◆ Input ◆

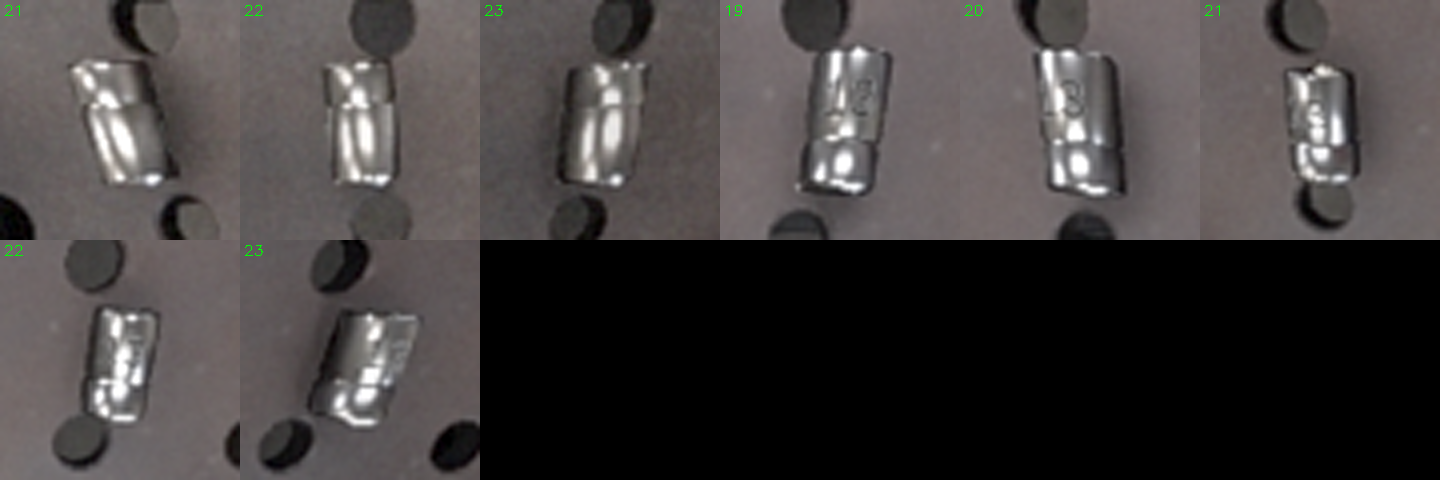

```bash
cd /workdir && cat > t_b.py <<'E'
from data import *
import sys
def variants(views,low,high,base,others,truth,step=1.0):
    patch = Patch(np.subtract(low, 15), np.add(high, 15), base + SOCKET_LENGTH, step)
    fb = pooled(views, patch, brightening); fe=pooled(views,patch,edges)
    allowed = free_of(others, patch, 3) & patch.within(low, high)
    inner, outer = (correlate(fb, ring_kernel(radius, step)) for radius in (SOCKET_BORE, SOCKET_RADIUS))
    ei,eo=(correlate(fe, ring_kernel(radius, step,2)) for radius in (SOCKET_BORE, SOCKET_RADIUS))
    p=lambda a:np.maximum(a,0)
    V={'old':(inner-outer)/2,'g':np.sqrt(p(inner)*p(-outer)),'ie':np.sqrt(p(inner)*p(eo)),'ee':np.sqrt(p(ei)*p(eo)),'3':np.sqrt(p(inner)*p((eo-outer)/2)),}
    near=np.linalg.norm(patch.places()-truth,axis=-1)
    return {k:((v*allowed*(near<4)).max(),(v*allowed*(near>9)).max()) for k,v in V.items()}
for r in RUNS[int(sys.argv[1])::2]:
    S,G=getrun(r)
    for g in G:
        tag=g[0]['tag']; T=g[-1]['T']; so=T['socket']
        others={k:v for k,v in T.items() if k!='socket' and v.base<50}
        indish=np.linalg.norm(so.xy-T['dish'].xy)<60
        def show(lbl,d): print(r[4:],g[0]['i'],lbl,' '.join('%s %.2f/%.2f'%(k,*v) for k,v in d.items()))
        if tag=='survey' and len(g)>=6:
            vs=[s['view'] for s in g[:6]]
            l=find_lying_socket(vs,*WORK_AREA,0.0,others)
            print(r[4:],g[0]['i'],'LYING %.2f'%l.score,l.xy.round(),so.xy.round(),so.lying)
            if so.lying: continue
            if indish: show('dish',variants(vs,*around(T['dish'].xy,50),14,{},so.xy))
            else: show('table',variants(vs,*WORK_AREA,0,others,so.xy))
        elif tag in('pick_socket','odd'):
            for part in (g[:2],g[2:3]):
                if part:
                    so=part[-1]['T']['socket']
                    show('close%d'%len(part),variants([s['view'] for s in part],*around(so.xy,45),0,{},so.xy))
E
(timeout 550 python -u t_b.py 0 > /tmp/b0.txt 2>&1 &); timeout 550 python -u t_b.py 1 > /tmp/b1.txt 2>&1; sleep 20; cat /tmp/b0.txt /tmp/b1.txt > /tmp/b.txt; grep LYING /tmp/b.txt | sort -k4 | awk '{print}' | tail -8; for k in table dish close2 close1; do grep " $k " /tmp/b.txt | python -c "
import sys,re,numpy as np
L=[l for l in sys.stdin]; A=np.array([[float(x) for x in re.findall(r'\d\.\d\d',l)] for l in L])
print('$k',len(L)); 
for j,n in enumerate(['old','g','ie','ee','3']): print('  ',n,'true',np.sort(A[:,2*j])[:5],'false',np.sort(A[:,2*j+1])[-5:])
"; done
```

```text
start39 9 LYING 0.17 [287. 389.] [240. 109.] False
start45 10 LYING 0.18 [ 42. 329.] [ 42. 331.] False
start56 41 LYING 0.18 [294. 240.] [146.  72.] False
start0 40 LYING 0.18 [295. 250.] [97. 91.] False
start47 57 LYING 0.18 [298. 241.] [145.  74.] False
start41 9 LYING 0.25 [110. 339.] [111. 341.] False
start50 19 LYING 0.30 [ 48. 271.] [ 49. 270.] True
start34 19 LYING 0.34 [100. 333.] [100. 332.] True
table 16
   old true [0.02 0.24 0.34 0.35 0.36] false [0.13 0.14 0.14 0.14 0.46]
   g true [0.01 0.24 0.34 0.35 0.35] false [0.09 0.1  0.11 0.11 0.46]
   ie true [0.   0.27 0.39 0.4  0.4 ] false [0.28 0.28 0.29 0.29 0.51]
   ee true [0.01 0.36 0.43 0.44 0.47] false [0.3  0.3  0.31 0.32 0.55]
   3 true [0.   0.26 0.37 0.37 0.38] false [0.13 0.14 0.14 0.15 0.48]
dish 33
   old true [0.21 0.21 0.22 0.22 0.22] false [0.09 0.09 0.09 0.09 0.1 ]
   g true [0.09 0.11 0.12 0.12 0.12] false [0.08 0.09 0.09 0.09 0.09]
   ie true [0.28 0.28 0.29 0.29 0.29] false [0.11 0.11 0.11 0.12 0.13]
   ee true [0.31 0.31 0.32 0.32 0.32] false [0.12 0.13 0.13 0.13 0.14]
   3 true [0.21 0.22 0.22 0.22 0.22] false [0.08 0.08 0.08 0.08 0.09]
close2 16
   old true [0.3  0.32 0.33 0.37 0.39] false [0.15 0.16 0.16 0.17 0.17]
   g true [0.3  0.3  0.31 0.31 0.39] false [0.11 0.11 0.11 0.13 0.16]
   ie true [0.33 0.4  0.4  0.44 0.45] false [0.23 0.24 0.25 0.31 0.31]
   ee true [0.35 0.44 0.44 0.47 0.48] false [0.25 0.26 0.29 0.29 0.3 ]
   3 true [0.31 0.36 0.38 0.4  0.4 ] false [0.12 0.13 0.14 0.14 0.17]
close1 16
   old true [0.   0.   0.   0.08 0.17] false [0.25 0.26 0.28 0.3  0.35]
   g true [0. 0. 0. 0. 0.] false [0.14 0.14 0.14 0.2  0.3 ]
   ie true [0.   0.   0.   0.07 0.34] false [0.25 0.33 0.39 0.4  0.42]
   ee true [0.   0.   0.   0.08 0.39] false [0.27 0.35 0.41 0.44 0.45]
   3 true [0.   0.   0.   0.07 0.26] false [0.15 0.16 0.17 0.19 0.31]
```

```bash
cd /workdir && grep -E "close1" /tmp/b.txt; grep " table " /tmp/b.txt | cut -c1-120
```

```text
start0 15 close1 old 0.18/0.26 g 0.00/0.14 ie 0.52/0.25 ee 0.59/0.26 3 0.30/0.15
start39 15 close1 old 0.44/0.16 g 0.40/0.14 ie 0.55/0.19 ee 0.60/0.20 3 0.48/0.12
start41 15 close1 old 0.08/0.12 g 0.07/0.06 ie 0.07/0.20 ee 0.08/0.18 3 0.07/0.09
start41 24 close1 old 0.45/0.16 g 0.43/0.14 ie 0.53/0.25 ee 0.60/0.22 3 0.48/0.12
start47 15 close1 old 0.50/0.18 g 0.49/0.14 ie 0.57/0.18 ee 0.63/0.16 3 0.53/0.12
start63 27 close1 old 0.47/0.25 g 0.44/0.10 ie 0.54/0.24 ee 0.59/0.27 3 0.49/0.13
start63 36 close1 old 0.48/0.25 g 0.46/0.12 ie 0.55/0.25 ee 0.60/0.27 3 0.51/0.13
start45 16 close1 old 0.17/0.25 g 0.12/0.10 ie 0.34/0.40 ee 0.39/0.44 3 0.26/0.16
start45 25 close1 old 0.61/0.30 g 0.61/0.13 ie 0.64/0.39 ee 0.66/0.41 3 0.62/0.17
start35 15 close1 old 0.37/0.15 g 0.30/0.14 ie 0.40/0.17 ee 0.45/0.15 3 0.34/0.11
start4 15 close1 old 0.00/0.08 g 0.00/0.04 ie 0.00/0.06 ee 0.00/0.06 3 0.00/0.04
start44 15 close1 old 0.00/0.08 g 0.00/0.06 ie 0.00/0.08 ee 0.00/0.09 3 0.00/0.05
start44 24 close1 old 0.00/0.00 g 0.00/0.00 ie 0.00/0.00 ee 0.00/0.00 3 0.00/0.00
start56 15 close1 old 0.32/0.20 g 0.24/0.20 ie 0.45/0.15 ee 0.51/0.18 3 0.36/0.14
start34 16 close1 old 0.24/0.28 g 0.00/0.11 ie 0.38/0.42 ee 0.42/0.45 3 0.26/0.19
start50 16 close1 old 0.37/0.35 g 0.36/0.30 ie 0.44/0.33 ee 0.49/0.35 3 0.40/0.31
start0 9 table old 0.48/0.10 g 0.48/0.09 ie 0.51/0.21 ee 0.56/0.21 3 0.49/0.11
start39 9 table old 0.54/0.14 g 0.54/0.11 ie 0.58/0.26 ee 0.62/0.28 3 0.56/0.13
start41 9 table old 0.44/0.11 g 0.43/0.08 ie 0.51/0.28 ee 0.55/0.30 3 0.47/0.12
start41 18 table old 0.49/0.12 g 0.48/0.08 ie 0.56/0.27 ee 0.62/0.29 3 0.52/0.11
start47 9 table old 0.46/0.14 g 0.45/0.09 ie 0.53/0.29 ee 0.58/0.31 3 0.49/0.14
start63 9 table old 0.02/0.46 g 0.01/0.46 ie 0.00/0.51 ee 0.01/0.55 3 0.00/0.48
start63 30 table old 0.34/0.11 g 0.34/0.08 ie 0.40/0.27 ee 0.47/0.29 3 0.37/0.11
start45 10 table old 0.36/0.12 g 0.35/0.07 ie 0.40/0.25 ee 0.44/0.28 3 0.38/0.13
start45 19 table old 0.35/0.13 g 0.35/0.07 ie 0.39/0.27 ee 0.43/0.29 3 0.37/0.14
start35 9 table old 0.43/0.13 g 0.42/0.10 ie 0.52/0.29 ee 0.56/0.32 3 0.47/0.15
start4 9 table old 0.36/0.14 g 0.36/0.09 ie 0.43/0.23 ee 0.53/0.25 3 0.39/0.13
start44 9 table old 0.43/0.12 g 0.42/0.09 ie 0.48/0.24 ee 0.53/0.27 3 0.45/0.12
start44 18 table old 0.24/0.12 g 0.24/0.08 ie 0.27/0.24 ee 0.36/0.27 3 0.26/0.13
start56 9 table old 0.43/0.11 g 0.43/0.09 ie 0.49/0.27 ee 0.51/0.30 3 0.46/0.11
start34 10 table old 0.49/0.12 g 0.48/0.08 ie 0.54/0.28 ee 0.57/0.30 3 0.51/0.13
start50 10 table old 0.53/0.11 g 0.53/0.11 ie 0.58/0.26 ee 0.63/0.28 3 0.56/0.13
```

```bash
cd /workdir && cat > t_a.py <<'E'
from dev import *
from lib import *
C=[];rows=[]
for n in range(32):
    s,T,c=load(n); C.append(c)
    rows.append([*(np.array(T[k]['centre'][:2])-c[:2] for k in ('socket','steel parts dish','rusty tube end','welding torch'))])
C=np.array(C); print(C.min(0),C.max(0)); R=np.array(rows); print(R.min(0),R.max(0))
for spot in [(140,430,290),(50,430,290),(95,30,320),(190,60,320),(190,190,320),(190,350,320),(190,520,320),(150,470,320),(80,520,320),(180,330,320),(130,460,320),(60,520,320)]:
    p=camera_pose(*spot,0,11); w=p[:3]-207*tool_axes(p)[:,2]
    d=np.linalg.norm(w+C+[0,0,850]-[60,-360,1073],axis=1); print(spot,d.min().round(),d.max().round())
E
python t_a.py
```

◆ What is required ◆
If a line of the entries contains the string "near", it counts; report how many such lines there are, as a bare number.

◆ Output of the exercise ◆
2